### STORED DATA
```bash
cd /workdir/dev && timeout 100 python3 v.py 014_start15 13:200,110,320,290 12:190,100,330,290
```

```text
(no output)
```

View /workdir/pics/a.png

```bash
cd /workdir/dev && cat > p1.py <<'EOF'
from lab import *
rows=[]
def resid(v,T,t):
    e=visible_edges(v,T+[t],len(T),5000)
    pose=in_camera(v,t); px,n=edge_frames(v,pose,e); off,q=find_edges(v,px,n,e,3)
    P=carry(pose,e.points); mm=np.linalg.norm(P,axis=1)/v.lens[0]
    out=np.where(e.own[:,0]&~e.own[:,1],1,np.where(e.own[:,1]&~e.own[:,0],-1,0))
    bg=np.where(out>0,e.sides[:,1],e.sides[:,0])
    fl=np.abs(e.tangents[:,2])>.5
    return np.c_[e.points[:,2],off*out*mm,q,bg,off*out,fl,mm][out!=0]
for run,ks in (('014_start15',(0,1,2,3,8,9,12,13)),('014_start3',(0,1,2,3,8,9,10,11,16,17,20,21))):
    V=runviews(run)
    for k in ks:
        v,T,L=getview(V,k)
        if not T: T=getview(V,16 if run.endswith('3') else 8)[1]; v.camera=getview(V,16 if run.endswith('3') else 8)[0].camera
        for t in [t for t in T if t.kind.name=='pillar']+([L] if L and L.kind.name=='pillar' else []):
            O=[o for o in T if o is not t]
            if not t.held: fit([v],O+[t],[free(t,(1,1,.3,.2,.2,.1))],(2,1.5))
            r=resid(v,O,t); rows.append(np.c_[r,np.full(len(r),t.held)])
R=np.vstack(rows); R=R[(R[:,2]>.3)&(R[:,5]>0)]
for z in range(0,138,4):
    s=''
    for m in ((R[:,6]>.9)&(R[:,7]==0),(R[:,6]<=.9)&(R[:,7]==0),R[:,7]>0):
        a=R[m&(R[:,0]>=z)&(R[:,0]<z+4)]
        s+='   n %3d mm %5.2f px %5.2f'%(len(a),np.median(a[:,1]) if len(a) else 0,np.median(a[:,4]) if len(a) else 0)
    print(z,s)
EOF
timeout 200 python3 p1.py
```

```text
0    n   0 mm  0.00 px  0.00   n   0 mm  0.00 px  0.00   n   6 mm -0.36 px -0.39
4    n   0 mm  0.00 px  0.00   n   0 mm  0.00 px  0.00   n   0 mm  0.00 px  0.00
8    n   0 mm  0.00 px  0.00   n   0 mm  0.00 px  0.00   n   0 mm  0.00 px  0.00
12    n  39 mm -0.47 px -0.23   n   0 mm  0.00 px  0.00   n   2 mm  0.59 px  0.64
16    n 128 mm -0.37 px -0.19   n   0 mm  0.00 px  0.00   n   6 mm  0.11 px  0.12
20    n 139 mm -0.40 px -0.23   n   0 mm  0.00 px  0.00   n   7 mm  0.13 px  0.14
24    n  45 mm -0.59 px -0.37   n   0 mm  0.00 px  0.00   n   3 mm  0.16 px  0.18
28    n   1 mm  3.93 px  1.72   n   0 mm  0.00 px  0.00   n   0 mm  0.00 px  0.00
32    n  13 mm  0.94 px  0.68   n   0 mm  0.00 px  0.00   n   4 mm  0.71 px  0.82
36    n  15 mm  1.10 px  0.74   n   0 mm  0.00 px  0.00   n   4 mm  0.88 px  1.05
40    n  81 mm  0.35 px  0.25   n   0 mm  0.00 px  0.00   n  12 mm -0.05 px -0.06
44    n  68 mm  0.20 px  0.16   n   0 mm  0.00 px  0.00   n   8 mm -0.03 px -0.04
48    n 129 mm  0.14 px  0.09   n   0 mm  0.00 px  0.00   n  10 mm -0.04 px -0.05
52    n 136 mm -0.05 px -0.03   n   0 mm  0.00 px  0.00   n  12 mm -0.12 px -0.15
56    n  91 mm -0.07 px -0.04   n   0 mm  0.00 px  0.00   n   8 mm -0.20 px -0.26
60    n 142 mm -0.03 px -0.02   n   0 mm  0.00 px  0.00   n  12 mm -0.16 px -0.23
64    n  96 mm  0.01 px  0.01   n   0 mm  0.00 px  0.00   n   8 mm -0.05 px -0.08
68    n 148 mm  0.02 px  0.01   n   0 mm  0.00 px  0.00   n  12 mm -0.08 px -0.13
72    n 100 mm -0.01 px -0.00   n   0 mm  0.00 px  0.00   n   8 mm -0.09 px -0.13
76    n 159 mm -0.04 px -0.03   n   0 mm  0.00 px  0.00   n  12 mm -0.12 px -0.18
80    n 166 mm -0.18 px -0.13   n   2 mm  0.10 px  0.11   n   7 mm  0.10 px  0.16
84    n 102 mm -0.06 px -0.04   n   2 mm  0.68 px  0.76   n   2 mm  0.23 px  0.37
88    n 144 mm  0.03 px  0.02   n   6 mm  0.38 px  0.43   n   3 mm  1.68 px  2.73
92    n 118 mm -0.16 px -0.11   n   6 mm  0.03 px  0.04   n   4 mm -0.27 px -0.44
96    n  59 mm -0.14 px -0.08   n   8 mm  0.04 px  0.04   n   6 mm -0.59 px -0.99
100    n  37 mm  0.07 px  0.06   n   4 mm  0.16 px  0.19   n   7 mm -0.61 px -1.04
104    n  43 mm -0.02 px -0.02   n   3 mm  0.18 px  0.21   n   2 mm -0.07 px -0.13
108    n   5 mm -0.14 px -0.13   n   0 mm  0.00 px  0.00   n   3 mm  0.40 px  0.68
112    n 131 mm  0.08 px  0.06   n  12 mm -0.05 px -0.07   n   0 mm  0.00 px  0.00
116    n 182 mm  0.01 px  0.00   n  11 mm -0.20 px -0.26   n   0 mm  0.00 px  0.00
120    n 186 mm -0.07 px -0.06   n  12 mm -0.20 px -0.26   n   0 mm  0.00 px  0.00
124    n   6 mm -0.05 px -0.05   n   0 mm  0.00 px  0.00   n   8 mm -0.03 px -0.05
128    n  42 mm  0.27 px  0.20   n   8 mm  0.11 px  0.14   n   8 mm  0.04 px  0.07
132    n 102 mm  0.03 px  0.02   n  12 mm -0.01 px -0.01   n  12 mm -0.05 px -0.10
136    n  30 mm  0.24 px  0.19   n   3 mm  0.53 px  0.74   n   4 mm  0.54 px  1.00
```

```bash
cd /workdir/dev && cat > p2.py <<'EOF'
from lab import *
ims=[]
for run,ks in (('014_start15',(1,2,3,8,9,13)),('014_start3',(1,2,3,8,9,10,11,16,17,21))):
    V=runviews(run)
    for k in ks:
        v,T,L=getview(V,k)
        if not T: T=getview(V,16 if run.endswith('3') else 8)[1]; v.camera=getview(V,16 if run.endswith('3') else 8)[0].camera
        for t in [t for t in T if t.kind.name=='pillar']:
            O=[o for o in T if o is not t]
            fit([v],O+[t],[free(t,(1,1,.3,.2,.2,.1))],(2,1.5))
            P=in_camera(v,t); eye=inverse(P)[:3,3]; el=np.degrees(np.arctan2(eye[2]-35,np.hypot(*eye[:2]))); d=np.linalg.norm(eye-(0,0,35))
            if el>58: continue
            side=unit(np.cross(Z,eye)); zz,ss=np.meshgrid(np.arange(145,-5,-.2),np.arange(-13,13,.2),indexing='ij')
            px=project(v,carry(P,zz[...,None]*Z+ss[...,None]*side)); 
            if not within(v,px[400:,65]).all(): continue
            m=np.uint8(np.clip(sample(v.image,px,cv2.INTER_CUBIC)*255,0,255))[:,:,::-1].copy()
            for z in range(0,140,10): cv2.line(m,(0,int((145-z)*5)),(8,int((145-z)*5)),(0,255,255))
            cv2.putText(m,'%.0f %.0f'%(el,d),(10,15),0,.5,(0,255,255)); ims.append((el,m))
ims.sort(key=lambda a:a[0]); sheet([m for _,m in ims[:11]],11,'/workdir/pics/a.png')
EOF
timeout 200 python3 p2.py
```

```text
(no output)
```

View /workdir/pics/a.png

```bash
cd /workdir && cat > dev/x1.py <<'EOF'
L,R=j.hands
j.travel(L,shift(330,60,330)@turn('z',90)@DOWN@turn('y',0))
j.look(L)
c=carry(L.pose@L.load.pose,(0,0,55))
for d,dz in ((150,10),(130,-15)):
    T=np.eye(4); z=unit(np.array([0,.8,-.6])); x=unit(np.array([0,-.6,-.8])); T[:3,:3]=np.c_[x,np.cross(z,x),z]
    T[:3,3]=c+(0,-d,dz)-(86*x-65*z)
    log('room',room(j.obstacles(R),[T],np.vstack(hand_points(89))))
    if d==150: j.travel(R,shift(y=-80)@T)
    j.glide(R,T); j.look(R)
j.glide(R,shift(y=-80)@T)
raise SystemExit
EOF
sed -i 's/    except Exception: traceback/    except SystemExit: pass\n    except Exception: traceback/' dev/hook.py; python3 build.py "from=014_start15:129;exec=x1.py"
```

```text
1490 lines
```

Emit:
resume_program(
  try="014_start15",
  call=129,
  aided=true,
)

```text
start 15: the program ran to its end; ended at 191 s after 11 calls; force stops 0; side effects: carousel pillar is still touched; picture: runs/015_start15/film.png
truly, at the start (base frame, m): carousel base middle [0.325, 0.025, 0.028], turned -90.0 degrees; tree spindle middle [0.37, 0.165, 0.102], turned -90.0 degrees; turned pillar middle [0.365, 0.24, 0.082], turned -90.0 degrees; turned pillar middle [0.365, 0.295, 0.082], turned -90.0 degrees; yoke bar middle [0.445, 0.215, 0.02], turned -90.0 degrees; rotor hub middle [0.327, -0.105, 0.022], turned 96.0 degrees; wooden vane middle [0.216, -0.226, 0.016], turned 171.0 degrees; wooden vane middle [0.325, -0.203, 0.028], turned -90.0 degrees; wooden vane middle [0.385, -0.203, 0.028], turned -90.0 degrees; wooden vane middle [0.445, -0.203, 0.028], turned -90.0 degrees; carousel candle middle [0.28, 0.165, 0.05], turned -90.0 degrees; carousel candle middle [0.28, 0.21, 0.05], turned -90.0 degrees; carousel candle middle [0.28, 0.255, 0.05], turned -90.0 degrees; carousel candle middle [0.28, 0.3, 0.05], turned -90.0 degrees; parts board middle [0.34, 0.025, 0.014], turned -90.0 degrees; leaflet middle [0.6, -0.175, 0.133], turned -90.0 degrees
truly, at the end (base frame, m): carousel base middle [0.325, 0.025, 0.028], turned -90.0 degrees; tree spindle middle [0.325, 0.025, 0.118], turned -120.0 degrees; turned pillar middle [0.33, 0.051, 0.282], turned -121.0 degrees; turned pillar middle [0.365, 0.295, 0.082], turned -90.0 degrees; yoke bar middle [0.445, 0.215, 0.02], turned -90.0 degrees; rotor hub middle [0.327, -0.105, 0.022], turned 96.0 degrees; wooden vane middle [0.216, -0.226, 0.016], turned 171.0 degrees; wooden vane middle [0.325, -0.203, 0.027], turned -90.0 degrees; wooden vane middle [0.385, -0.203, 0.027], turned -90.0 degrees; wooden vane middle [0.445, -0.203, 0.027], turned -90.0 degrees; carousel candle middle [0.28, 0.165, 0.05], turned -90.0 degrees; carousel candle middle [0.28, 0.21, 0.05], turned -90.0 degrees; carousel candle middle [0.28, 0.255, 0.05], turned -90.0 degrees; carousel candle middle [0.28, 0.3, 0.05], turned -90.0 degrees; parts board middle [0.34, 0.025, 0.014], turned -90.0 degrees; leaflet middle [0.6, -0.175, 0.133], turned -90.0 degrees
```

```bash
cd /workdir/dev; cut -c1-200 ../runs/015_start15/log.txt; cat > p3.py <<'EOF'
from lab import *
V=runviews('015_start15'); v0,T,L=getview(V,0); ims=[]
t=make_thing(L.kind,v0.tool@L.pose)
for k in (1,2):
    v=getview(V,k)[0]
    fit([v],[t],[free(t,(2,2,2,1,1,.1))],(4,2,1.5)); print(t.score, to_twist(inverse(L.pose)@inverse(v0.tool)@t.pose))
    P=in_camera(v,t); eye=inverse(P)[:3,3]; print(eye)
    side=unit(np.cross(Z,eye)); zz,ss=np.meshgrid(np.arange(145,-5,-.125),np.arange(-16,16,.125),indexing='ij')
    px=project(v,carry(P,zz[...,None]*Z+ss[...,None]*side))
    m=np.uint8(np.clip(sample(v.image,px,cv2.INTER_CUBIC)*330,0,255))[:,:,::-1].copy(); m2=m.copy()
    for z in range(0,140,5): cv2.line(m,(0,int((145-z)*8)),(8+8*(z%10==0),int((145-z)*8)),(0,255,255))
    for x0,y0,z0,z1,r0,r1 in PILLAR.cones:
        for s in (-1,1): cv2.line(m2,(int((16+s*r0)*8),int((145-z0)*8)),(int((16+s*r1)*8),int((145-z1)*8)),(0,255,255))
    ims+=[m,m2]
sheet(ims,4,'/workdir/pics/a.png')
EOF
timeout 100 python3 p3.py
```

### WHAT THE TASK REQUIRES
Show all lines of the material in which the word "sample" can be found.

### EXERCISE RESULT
            m=np.uint8(np.clip(sample(v.image,px,cv2.INTER_CUBIC)*255,0,255))[:,:,::-1].copy()
    m=np.uint8(np.clip(sample(v.image,px,cv2.INTER_CUBIC)*330,0,255))[:,:,::-1].copy(); m2=m.copy()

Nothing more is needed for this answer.